Собравшись с мыслями, приступаю к инструктажу:
— Ты мне очень дорога, поэтому хочу постоянно знать, что у тебя все хорошо. Я сообщу тебе телефон, на который ты будешь звонить каждую субботу во второй половине дня. В Ленинграде буду занят, но к этому времени постараюсь быть у телефона. Если не смогу, то подойдет мой друг. Если вдруг тебе понадобиться моя помощь, то звони в любое время. Мне передадут. Тебе звонить есть откуда?
— Есть, от соседки. Тебе что-то угрожает? — настораживается сразу, почувствовав серьезность момента.
Смотрю на взволнованную девчонку, и мне становится стыдно. Хотелось что-то соврать, но понимаю, что не могу. А подходящих слов найти не могу.
— Мне ничего не угрожает. Просто верь мне и делай, как я прошу, — убеждаю.
— Так ты прощался со мной, когда дарил все эти вещи? Ты не надеялся вернуться? — не слушая меня, почти закричала, в ужасе вытаращив глаза и прижав кулачки ко рту. — А я-то дура думала,… и все мы… и брат на тебя… не езди никуда! Не пущу!

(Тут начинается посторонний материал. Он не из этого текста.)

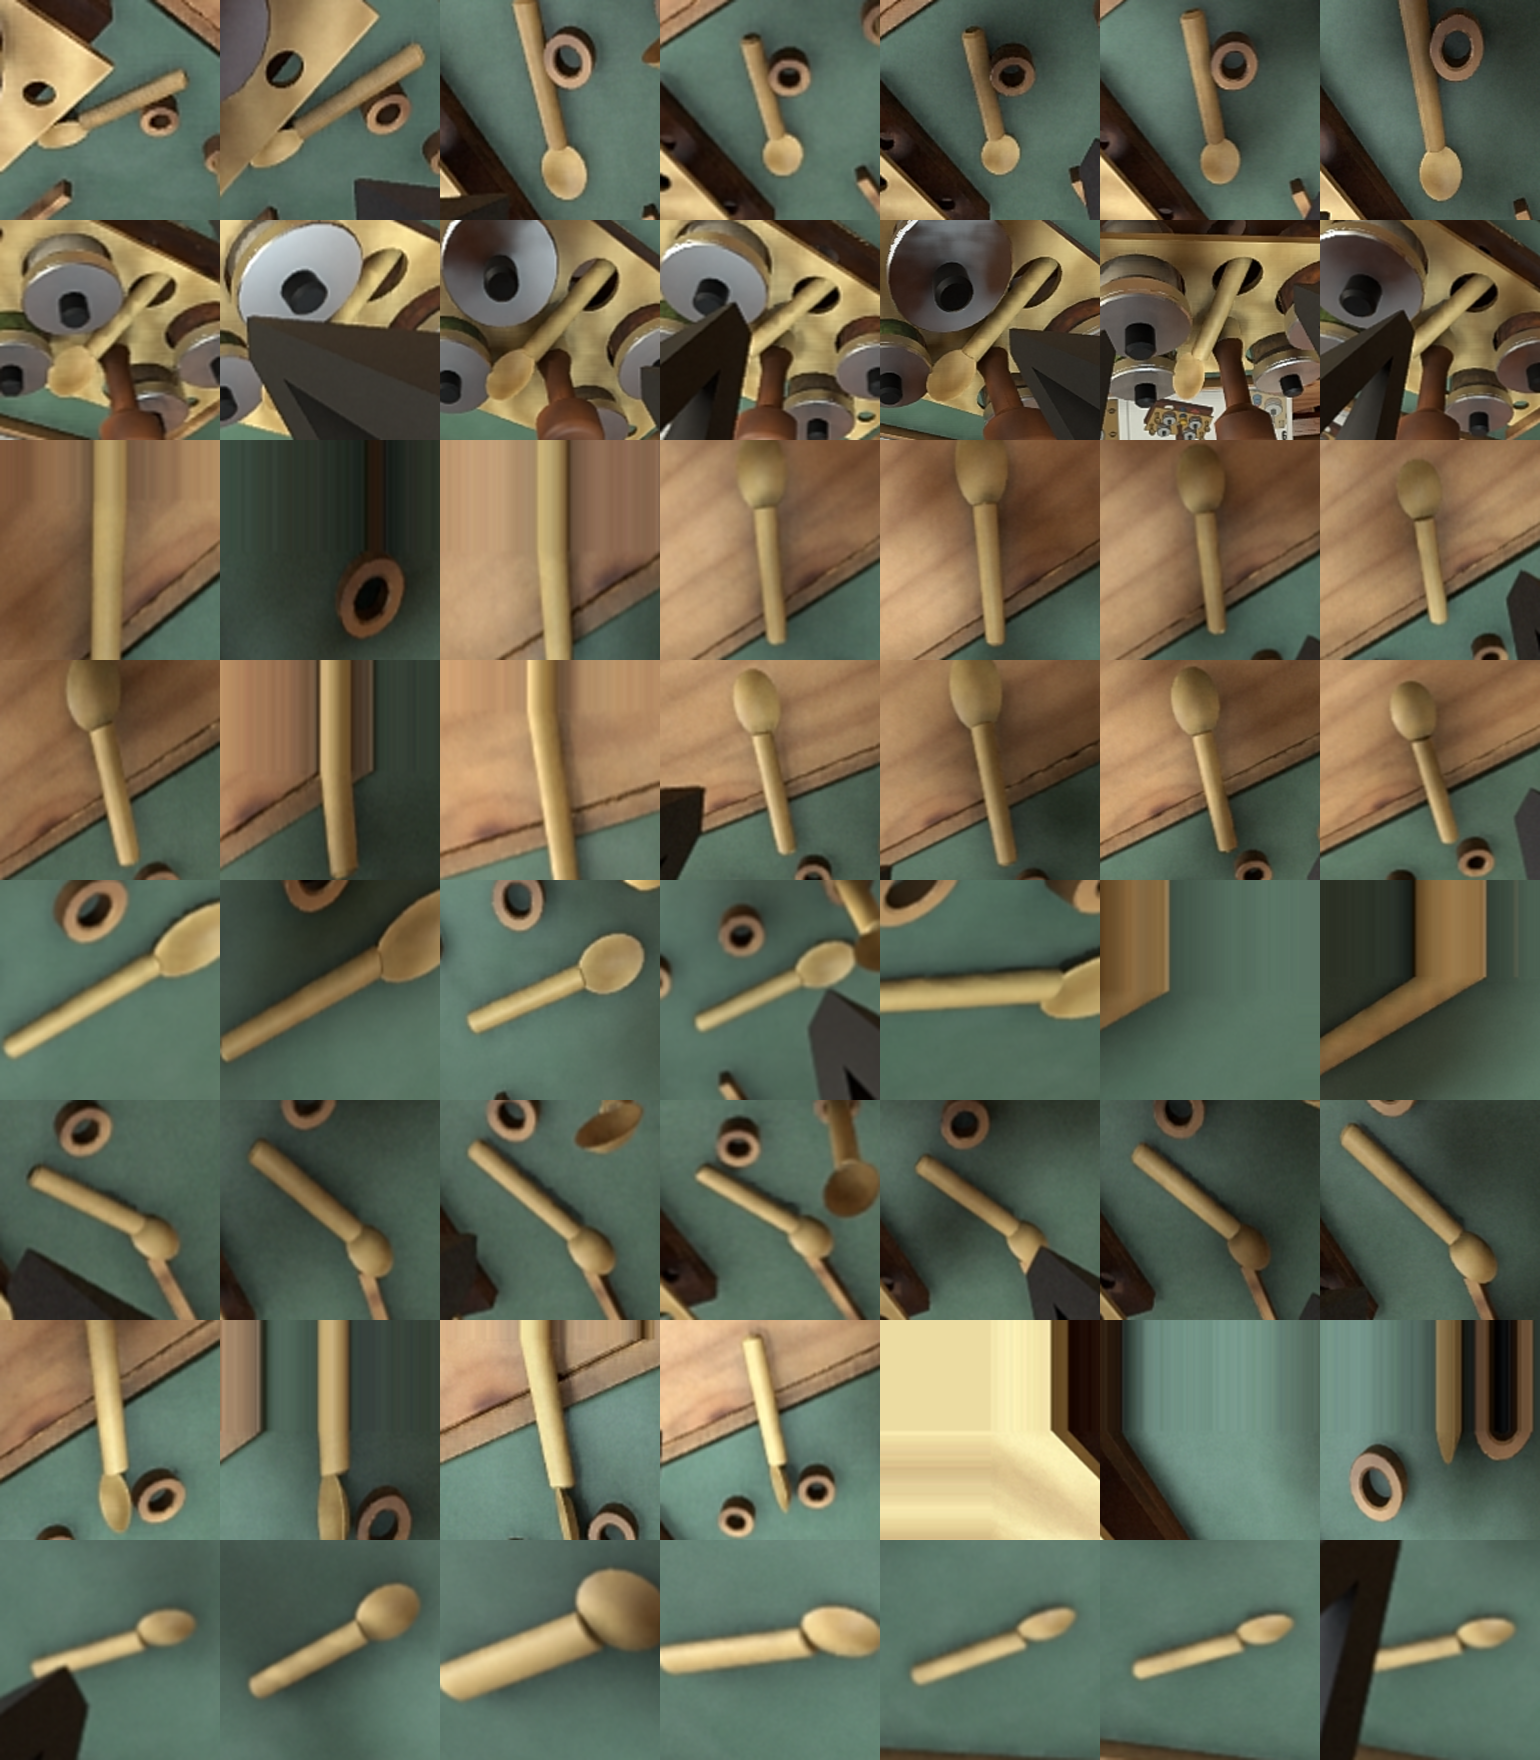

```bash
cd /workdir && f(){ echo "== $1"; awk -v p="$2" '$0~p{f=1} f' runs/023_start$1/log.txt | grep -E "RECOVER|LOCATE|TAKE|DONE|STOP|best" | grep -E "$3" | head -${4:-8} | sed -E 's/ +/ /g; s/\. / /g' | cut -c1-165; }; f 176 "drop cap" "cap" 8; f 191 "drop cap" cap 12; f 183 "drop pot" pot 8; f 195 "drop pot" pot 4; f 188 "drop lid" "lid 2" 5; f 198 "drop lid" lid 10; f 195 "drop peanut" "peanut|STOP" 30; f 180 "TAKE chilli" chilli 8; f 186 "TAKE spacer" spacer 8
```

Обнимает меня и начинает плакать навзрыд. Стою, обнимаю ее вздрагивающие плечи, шепчу всякие успокаивающие глупости, но понимаю свое бессилие. И наплевать на всех прохожих, пассажиров с близкой остановки, которых заинтересовала необычная сцена. Не выдерживаю и поворачиваю назад, ведя всхлипывающую Гульку за руку за собой. Нахожу лавочку, усаживаю девчонку на нее и протягиваю носовой платок. Хватит устраивать сцен посреди улицы. Надо убедить ее в спокойной обстановке в полной безопасности моей поездки. «Соберись, слюнтяй!» — командую мысленно себе.
— Кто-то обещал мне встречать и провожать привычной очаровательной улыбкой, — упрекаю Гульку, сопровождая слова укоризненной улыбкой. — Где привычная для меня, веселая и беззаботная девчонка, которую я встретил на слете? И которая мне так понравилась, — продолжаю укорять.
— Это я тебя встретила, — поправляет меня, пытаясь улыбнуться сквозь слезы. — Если бы не осмелилась тогда подойти к тебе сама, то так бы и не замечал меня.
— Правда? — притворно удивляюсь. — Но ты же понимаешь, что мужчины слепые, глухие, толстокожие и тупые животные, которых нужно заарканить, взнуздать, на шею повесить хомут, а лучше самой сесть и взять в руки прут покрепче, — подшучиваю.
— Ага! Хотелось бы, но разве с тобой так можно? — вновь хмурится.